Sunday, June 16, 2024
June 16, 2024

New group promotes harbour walk vision

Completion of what is now known as the Ganges Harbour Walk project may face a number of hurdles, but a small group of citizens isn’t short on enthusiasm to overcome them. 

At an ASK Salt Spring session dedicated to the topic on Friday, Jan. 20, attendees heard about the desire for serious movement on the project, which is now in the hands of the Capital Regional District (CRD), and the launch of a website at gangesharbourwalk.com

The Chamber of Commerce-led committee aims to raise public awareness about the project, facilitate fundraising and push the CRD and other bodies to keep it moving forward.

“There’s too much history and not enough action,” said Darryl Martin, a committee member and past president of the chamber, in introducing the other speakers and the rationale for the new committee being formed.

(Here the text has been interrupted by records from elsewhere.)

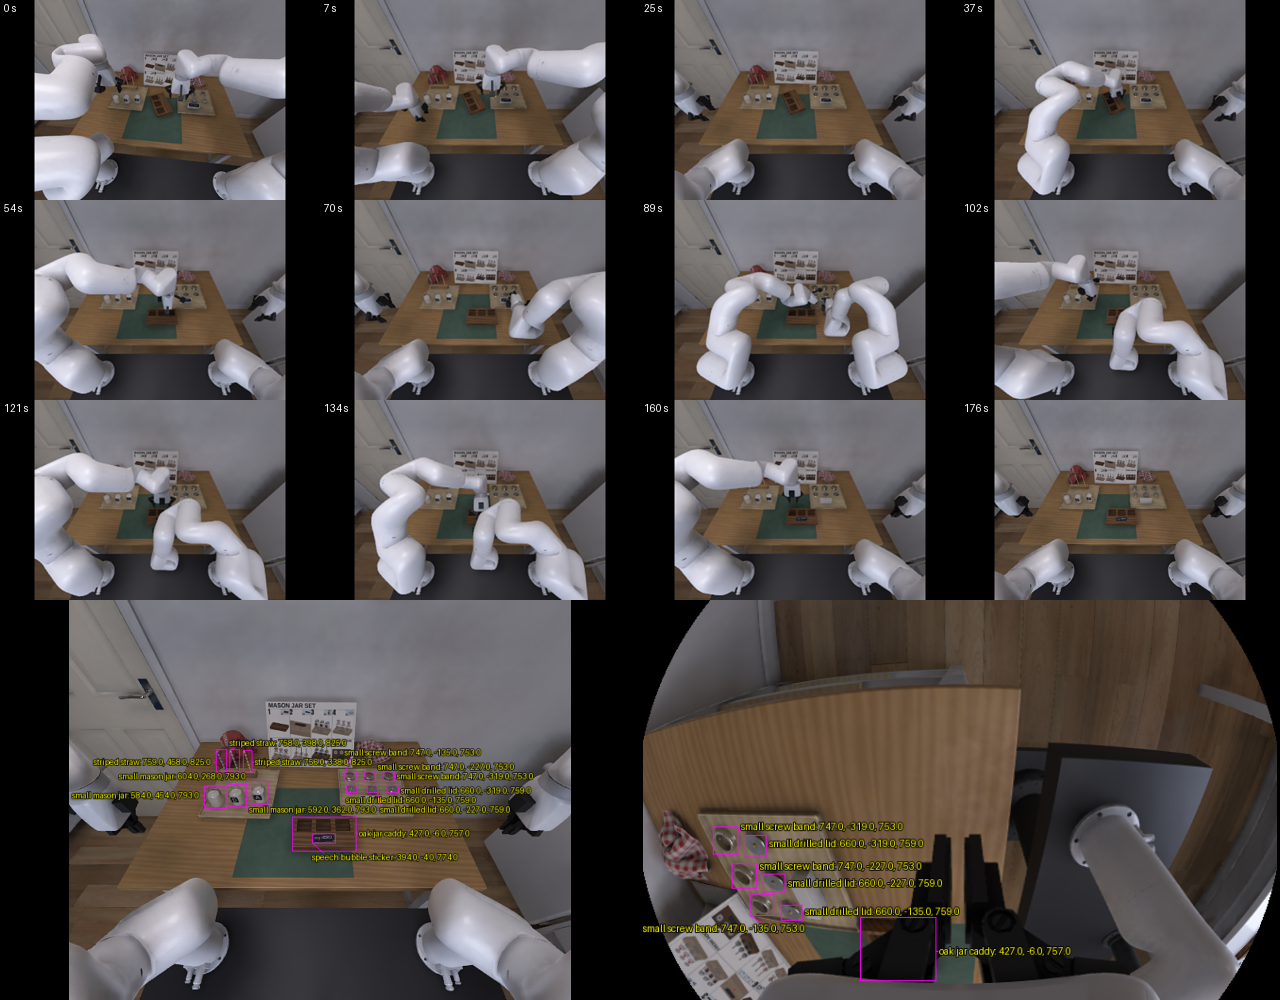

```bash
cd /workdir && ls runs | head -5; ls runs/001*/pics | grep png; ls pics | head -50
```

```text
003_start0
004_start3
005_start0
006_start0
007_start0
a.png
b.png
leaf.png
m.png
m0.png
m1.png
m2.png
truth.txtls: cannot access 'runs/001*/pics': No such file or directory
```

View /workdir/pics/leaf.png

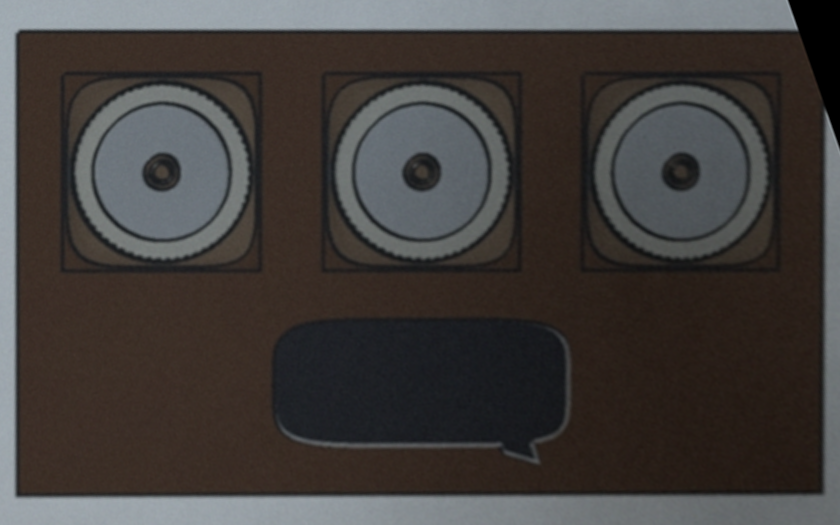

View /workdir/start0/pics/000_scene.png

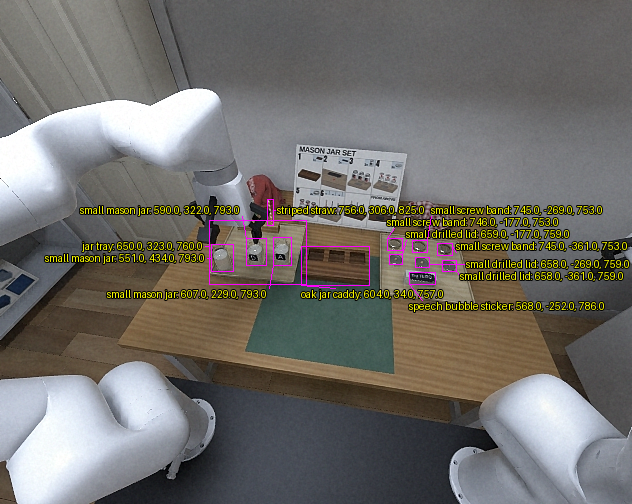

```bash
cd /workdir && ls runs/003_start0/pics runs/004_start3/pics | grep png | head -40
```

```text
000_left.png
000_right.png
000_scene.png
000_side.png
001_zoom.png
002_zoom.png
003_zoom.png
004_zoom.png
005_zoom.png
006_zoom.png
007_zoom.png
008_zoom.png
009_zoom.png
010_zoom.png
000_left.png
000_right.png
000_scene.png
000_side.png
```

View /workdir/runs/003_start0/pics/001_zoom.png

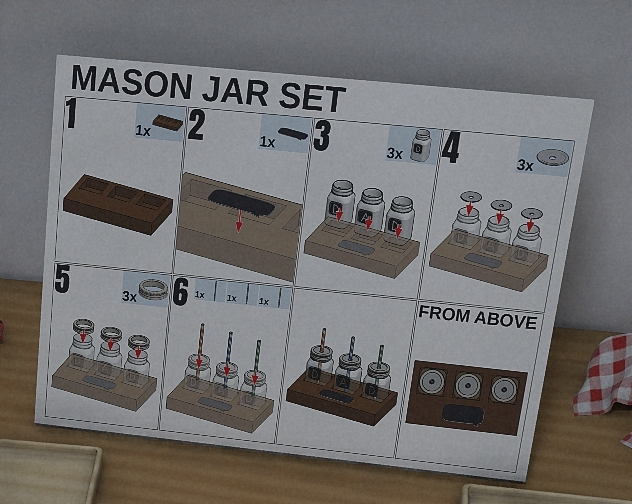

The chamber became involved when the late Matt Steffich was a board member and pushed to get the long-abandoned vision rekindled again in 2014. The result was formation of the Ganges Harbour Walk Steering Committee under the umbrella of the Salt Spring Parks and Recreation Commission (PARC) and CRD, which Steffich chaired. It saw engineering and environmental assessments of the existing harbour walk infrastructure undertaken in 2017 and 2018, with a report completed by Salt Spring-based Aqion Water Technologies Ltd. 

At that time, Steffich stated at a steering committee meeting: “There is no deal breaker in this report.”

Efforts then shifted to determining how to acquire the needed rights-of-way from upland property owners. But the pandemic, other CRD priorities and Steffich’s death in June of 2020 combined to prevent the committee from meeting for more than two years. 

The most recent official action of that committee was a November 2022 recommendation that the CRD seek a consultant to work with community stakeholders and upland owners and develop detailed designs for two areas: a harbour walk structure on the foreshore connecting Rotary Marine Park and a CRD park area near the corner of Upper and Lower Ganges roads; and a roadside pathway on the harbour side of Lower Ganges Road running from the intersections with Rainbow Road and with Upper Ganges Road. 

Karla Campbell, the senior CRD manager for Salt Spring, said Monday that the design contract has not yet been issued or posted. 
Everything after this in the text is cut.